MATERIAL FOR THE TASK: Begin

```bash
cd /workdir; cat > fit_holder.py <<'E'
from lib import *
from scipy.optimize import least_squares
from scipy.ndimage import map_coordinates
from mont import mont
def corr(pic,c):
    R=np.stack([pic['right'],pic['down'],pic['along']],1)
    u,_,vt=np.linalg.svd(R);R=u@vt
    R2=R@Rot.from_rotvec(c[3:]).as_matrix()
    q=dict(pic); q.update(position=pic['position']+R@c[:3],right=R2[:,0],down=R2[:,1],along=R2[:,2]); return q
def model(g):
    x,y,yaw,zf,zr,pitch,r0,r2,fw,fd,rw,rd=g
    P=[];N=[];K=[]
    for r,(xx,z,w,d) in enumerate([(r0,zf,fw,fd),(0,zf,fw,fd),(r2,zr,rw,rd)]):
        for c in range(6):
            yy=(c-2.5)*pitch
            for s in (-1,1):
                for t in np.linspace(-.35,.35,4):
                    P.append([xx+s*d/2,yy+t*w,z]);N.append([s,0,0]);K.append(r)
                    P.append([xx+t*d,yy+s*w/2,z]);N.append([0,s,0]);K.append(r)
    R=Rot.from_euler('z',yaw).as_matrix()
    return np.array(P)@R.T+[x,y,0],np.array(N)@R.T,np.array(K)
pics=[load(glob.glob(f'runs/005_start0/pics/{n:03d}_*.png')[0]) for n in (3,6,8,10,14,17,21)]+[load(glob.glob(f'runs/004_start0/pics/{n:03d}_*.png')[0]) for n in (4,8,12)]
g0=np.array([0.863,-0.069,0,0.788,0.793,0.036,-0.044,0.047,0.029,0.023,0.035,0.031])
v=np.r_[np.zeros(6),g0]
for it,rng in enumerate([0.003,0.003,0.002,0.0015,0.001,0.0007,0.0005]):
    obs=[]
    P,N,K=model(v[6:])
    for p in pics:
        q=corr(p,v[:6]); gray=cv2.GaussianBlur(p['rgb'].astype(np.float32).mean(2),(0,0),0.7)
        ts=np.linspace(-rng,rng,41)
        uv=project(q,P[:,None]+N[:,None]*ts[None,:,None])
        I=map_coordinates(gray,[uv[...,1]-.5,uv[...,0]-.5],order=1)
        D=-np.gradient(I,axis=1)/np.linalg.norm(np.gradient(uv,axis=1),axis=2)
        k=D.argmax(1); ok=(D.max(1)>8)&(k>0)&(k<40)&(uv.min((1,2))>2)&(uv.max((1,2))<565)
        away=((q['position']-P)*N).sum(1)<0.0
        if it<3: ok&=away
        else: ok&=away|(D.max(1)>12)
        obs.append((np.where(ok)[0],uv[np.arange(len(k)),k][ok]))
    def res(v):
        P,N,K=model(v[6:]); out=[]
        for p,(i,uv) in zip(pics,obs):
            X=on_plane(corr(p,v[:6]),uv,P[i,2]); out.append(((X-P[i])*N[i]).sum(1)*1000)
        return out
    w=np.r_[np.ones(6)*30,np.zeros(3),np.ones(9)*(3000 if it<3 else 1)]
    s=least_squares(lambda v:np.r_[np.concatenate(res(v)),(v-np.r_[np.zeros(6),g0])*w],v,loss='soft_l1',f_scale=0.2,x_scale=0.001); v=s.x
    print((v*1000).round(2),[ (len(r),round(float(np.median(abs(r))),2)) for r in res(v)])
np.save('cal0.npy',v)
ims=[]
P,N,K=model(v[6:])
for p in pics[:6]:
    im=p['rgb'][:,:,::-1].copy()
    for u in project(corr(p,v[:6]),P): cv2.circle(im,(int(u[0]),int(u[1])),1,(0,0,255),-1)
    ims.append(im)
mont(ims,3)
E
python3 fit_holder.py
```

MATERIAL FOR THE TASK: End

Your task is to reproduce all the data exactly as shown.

```bash
cd /workdir; cat > fit_holder.py <<'E'
from lib import *
from scipy.optimize import least_squares
from scipy.ndimage import map_coordinates
from mont import mont
def corr(pic,c):
    R=np.stack([pic['right'],pic['down'],pic['along']],1)
    u,_,vt=np.linalg.svd(R);R=u@vt
    R2=R@Rot.from_rotvec(c[3:]).as_matrix()
    q=dict(pic); q.update(position=pic['position']+R@c[:3],right=R2[:,0],down=R2[:,1],along=R2[:,2]); return q
def model(g):
    x,y,yaw,zf,zr,pitch,r0,r2,fw,fd,rw,rd=g
    P=[];N=[];K=[]
    for r,(xx,z,w,d) in enumerate([(r0,zf,fw,fd),(0,zf,fw,fd),(r2,zr,rw,rd)]):
        for c in range(6):
            yy=(c-2.5)*pitch
            for s in (-1,1):
                for t in np.linspace(-.35,.35,4):
                    P.append([xx+s*d/2,yy+t*w,z]);N.append([s,0,0]);K.append(r)
                    P.append([xx+t*d,yy+s*w/2,z]);N.append([0,s,0]);K.append(r)
    R=Rot.from_euler('z',yaw).as_matrix()
    return np.array(P)@R.T+[x,y,0],np.array(N)@R.T,np.array(K)
pics=[load(glob.glob(f'runs/005_start0/pics/{n:03d}_*.png')[0]) for n in (3,6,8,10,14,17,21)]+[load(glob.glob(f'runs/004_start0/pics/{n:03d}_*.png')[0]) for n in (4,8,12)]
g0=np.array([0.863,-0.069,0,0.788,0.793,0.036,-0.044,0.047,0.029,0.023,0.035,0.031])
v=np.r_[np.zeros(6),g0]
for it,rng in enumerate([0.003,0.003,0.002,0.0015,0.001,0.0007,0.0005]):
    obs=[]
    P,N,K=model(v[6:])
    for p in pics:
        q=corr(p,v[:6]); gray=cv2.GaussianBlur(p['rgb'].astype(np.float32).mean(2),(0,0),0.7)
        ts=np.linspace(-rng,rng,41)
        uv=project(q,P[:,None]+N[:,None]*ts[None,:,None])
        I=map_coordinates(gray,[uv[...,1]-.5,uv[...,0]-.5],order=1)
        D=-np.gradient(I,axis=1)/np.linalg.norm(np.gradient(uv,axis=1),axis=2)
        k=D.argmax(1); ok=(D.max(1)>8)&(k>0)&(k<40)&(uv.min((1,2))>2)&(uv.max((1,2))<565)
        away=((q['position']-P)*N).sum(1)<0.0
        if it<3: ok&=away
        else: ok&=away|(D.max(1)>12)
        obs.append((np.where(ok)[0],uv[np.arange(len(k)),k][ok]))
    def res(v):
        P,N,K=model(v[6:]); out=[]
        for p,(i,uv) in zip(pics,obs):
            X=on_plane(corr(p,v[:6]),uv,P[i,2]); out.append(((X-P[i])*N[i]).sum(1)*1000)
        return out
    w=np.r_[np.ones(6)*30,np.zeros(3),np.ones(9)*(3000 if it<3 else 1)]
    s=least_squares(lambda v:np.r_[np.concatenate(res(v)),(v-np.r_[np.zeros(6),g0])*w],v,loss='soft_l1',f_scale=0.2,x_scale=0.001); v=s.x
    print((v*1000).round(2),[ (len(r),round(float(np.median(abs(r))),2)) for r in res(v)])
np.save('cal0.npy',v)
ims=[]
P,N,K=model(v[6:])
for p in pics[:6]:
    im=p['rgb'][:,:,::-1].copy()
    for u in project(corr(p,v[:6]),P): cv2.circle(im,(int(u[0]),int(u[1])),1,(0,0,255),-1)
    ims.append(im)
mont(ims,3)
E
python3 fit_holder.py
```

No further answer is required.